Findings Of Fact ECUA was created in 1981 pursuant to Chapter 81-376, Laws of Florida. By law, it provides utility services throughout Escambia County, Florida. Mr. Whatley was employed by ECUA. On October 31, 2001, Mr. Whatley signed an acknowledgement that he received the ECUA Employee Handbook. The ECUA Employee Handbook is a summary of benefits, policies, procedures, and rules, which are more fully set forth in ECUA's Human Resources Policy Manual. While on the ECUA Rotation Schedule Standby List on Sunday, July 26, 2009, Mr. Whatley, and his co-worker Jonathan Wheat, were required to be available to make repairs when summoned by ECUA customers.
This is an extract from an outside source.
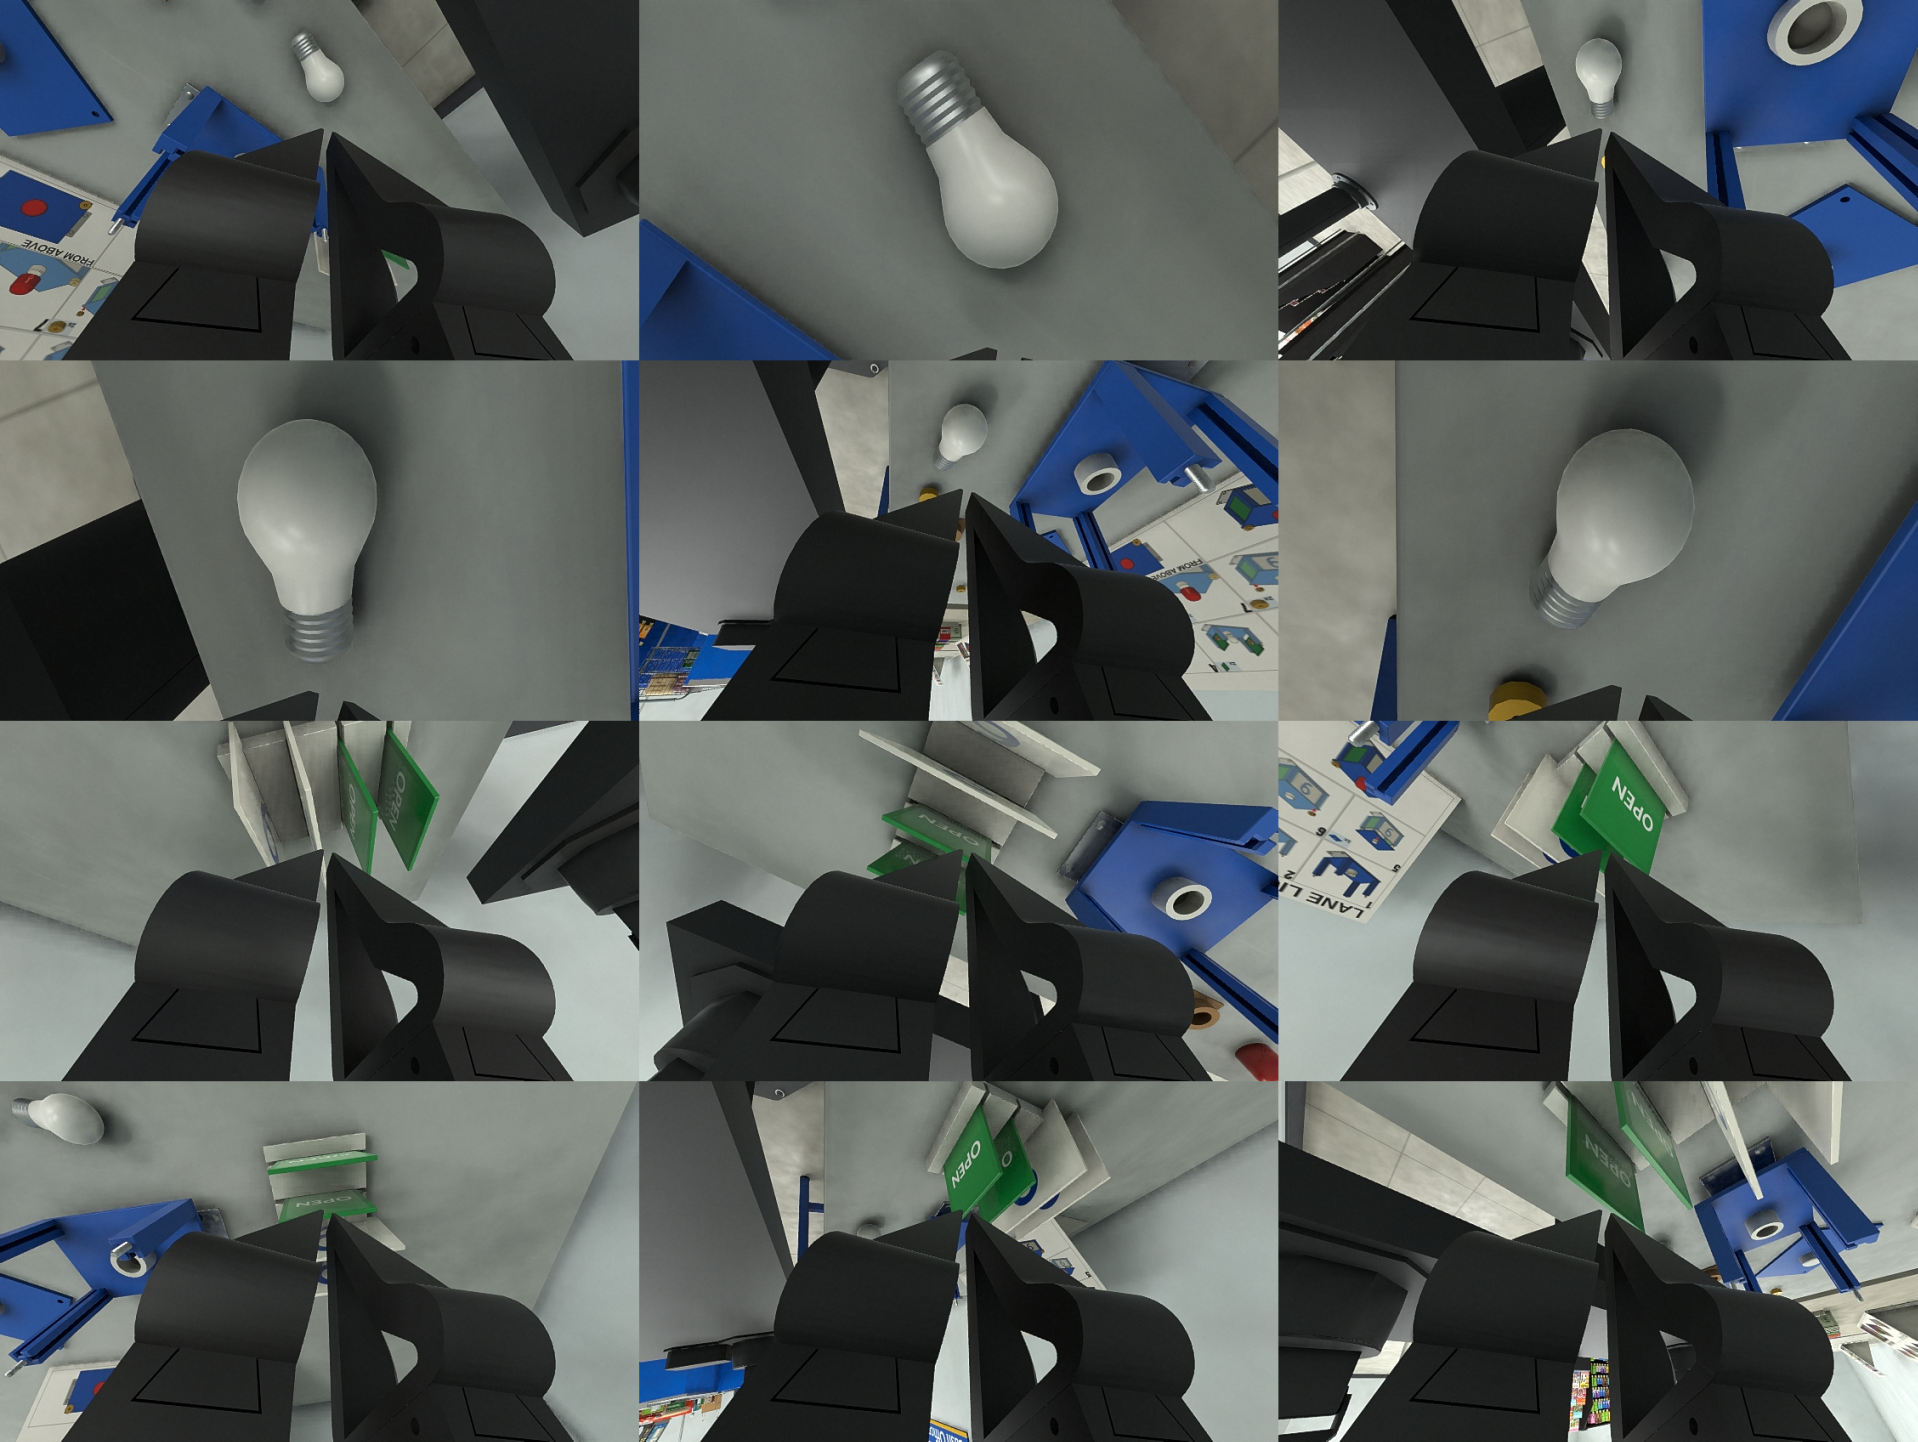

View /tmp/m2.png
Mr. Whatley submitted a Daily Overtime Report dated July 26, 2009, which indicated that he worked on that day from 9:00 a.m. until 10:30 a.m. at 926 Lake Terrace, in Pensacola, Florida. The overtime report further stated that he worked from 10:30 a.m. until 11:00 a.m. at 1283 La Paz Street, in Pensacola. He further asserted that he worked at 402 West Lloyd Street, from 6:00 p.m. until 11:00 p.m. According to the Global Positioning System (GPS) installed on the ECUA truck assigned to Mr. Whatley, he did not depart his residence at the time he claimed to be working at 926 Lake Terrace or at 1283 La Paz Street. Moreover, the evidence provided by the GPS indicated that he was at the 402 West Lloyd Street for four hours rather than the five claimed as overtime. Mr. Whatley's co-worker, Jonathon Wheat, did work at 926 Lake Terrace and at 1283 La Paz Street, but he worked alone. Mr. Wheat joined in Mr. Whatley's prevarication with regard to the quantity of time expended at 402 West Lloyd Street. Mr. Wheat confessed to his prevarication when confronted. Mr. Whatley lied about his whereabouts when initially confronted, but eventually admitted that his timesheet contained false entries. It is found as a fact that Mr. Whatley, on his time sheet for July 26, 2009, claimed one hour and a half overtime for work at 926 Lake Terrace, one-half-hour overtime for work or at 1283 La Paz Street, and an hour more overtime than actually worked at 402 West Lloyd Street. None of the forgoing periods were worked by Mr. Whatley. Accordingly, these entries on his time sheet were false.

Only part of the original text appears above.